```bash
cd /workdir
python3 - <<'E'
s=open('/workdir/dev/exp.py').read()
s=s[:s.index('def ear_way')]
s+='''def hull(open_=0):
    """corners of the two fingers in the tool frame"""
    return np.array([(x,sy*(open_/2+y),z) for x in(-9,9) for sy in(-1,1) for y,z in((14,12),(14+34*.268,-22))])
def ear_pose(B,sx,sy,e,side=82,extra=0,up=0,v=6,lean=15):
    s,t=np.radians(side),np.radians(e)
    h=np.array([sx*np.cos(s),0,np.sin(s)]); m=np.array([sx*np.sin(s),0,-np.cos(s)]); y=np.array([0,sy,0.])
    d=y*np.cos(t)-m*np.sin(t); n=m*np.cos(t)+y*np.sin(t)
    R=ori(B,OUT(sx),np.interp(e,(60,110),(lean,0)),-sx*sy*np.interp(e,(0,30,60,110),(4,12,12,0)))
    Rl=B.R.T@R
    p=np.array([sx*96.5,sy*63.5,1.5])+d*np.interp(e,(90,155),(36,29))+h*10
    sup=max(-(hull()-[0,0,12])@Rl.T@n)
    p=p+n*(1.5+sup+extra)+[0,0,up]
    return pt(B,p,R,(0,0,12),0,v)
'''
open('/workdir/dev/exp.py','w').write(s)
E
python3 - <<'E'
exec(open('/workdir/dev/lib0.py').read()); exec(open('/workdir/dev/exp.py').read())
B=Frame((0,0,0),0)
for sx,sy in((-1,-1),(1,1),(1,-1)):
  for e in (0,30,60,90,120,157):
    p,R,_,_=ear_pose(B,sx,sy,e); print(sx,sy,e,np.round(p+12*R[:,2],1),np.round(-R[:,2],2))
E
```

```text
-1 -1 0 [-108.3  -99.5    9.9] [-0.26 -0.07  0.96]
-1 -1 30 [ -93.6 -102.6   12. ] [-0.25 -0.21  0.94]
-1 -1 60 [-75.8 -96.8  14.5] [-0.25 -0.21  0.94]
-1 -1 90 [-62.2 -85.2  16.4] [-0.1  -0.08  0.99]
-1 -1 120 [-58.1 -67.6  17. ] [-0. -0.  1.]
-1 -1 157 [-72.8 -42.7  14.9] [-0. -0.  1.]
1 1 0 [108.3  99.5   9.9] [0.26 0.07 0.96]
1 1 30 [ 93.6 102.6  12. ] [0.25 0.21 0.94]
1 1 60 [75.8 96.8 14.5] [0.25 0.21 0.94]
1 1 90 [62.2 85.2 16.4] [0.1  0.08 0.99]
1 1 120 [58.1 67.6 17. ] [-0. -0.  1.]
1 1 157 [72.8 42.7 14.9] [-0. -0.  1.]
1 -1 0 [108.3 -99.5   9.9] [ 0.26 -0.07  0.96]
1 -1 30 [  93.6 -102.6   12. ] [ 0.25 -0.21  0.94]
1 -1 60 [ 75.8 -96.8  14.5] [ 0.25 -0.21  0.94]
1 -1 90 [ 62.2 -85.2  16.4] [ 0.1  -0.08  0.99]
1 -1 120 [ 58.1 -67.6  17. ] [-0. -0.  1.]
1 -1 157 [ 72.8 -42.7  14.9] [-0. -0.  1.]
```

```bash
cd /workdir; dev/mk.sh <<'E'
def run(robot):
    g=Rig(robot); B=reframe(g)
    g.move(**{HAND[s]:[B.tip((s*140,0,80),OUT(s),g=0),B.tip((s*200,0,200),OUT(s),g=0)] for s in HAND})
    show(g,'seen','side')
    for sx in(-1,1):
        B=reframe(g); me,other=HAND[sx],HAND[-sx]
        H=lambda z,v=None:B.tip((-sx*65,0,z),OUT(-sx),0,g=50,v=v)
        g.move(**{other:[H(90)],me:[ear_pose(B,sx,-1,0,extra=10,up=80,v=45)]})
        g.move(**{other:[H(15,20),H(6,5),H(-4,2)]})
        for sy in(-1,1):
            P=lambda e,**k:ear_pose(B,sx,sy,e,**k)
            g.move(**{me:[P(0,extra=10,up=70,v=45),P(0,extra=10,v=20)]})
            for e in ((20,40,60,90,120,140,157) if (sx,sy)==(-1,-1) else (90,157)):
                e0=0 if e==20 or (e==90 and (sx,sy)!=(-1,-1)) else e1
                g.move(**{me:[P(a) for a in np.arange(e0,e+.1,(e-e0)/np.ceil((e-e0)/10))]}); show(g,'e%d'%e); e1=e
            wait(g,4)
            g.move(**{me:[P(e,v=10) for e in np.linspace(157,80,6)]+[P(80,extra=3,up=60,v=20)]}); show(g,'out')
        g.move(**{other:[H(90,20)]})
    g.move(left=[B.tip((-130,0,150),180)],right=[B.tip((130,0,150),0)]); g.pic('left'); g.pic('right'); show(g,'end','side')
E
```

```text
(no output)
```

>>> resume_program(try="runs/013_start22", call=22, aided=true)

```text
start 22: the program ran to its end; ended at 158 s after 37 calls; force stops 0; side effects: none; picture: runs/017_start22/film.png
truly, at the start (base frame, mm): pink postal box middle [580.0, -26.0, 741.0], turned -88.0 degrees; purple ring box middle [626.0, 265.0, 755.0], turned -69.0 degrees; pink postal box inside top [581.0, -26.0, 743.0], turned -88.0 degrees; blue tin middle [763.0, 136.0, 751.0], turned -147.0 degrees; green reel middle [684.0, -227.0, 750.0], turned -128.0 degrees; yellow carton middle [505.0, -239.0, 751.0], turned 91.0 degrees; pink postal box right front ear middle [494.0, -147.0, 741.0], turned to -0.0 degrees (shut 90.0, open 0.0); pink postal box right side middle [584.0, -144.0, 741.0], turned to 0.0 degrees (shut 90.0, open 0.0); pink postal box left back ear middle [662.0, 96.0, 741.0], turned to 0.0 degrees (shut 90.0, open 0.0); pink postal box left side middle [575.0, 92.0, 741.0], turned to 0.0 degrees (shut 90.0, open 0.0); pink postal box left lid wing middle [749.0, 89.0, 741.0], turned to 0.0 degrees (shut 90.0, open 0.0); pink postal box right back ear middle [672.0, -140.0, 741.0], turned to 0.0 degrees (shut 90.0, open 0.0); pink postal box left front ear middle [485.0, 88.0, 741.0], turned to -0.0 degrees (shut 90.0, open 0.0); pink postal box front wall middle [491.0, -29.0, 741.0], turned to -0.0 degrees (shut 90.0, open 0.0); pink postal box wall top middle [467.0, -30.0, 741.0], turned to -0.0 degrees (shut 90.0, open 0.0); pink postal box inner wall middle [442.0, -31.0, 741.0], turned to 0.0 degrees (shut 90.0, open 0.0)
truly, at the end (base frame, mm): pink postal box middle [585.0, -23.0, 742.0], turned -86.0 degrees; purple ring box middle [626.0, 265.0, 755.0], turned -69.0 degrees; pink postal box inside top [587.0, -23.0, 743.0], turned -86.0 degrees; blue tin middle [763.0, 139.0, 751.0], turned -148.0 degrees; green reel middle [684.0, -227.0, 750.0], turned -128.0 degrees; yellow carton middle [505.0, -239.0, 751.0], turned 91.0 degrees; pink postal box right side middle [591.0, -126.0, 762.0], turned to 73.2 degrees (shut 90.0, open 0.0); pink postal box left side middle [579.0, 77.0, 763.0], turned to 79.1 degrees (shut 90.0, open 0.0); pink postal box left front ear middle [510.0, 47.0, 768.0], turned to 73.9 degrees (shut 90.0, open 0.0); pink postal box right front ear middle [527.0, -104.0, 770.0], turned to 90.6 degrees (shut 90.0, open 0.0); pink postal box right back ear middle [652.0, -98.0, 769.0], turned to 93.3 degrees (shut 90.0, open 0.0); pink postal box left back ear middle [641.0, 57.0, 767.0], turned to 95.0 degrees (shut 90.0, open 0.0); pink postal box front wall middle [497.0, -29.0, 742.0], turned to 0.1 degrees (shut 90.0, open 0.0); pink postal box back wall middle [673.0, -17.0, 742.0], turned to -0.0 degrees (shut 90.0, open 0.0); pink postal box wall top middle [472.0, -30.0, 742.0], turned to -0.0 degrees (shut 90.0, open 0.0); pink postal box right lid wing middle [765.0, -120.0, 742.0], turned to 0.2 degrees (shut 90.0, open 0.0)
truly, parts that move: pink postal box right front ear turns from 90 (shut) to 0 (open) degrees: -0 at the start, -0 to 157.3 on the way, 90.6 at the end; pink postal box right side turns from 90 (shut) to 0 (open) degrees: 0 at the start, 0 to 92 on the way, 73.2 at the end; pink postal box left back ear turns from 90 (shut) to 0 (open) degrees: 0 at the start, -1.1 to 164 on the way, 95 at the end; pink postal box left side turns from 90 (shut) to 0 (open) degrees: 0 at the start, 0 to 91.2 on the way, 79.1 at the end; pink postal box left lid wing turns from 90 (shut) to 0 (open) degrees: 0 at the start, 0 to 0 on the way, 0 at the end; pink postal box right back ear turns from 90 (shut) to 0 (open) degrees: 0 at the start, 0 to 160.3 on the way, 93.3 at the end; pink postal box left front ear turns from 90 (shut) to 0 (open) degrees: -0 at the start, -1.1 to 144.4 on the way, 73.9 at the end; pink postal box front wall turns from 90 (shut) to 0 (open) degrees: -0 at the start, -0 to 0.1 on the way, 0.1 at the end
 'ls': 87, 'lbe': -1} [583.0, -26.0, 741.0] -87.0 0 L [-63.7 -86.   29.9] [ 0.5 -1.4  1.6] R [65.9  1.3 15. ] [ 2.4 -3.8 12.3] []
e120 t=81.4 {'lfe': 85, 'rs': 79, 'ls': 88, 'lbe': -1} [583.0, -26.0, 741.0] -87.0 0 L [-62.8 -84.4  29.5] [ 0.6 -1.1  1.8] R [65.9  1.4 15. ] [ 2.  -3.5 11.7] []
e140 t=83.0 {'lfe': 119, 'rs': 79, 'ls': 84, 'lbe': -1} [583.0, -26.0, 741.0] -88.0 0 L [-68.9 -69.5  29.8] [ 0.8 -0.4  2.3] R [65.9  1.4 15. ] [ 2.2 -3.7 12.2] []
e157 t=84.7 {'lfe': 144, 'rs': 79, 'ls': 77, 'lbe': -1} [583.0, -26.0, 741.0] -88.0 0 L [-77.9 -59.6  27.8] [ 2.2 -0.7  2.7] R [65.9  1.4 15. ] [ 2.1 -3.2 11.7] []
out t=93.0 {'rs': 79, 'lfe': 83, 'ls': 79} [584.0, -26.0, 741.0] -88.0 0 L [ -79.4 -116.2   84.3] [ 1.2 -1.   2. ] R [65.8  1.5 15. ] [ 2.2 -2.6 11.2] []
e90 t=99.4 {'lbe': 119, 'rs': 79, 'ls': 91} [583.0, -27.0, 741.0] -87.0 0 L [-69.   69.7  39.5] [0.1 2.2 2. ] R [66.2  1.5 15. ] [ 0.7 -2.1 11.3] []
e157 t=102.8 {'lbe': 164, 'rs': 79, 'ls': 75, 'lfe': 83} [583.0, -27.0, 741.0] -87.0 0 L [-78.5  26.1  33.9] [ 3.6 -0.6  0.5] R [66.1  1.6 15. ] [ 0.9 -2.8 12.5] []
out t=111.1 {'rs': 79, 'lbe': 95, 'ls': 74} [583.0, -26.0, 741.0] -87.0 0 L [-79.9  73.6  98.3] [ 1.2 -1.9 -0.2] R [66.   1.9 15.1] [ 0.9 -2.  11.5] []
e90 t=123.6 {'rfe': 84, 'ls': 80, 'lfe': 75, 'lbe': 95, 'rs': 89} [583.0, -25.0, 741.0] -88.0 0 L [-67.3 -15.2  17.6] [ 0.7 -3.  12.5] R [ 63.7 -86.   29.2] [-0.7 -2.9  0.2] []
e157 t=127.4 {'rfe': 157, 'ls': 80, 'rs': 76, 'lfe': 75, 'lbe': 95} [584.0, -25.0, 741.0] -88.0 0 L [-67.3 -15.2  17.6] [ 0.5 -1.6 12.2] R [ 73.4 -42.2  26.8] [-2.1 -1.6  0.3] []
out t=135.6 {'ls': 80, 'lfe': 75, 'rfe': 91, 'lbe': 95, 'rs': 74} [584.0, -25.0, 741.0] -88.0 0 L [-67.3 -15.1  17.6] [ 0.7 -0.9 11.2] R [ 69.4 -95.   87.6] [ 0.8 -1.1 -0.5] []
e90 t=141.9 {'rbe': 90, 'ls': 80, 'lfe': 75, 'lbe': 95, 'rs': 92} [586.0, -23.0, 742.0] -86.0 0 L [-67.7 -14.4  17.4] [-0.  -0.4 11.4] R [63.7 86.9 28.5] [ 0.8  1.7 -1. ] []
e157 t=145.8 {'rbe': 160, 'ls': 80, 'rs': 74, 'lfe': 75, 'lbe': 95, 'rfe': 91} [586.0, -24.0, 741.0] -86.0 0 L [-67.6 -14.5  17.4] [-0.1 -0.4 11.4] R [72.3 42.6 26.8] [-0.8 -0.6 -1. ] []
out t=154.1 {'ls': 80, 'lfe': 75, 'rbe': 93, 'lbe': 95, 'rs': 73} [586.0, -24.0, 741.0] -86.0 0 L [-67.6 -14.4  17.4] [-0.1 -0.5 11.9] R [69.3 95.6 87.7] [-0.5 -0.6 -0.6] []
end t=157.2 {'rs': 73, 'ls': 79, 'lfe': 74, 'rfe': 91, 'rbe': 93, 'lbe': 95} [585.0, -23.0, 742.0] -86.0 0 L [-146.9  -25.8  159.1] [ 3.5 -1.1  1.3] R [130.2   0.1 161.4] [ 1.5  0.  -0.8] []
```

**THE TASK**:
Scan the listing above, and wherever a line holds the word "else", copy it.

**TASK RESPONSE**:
            for e in ((20,40,60,90,120,140,157) if (sx,sy)==(-1,-1) else (90,157)):
                e0=0 if e==20 or (e==90 and (sx,sy)!=(-1,-1)) else e1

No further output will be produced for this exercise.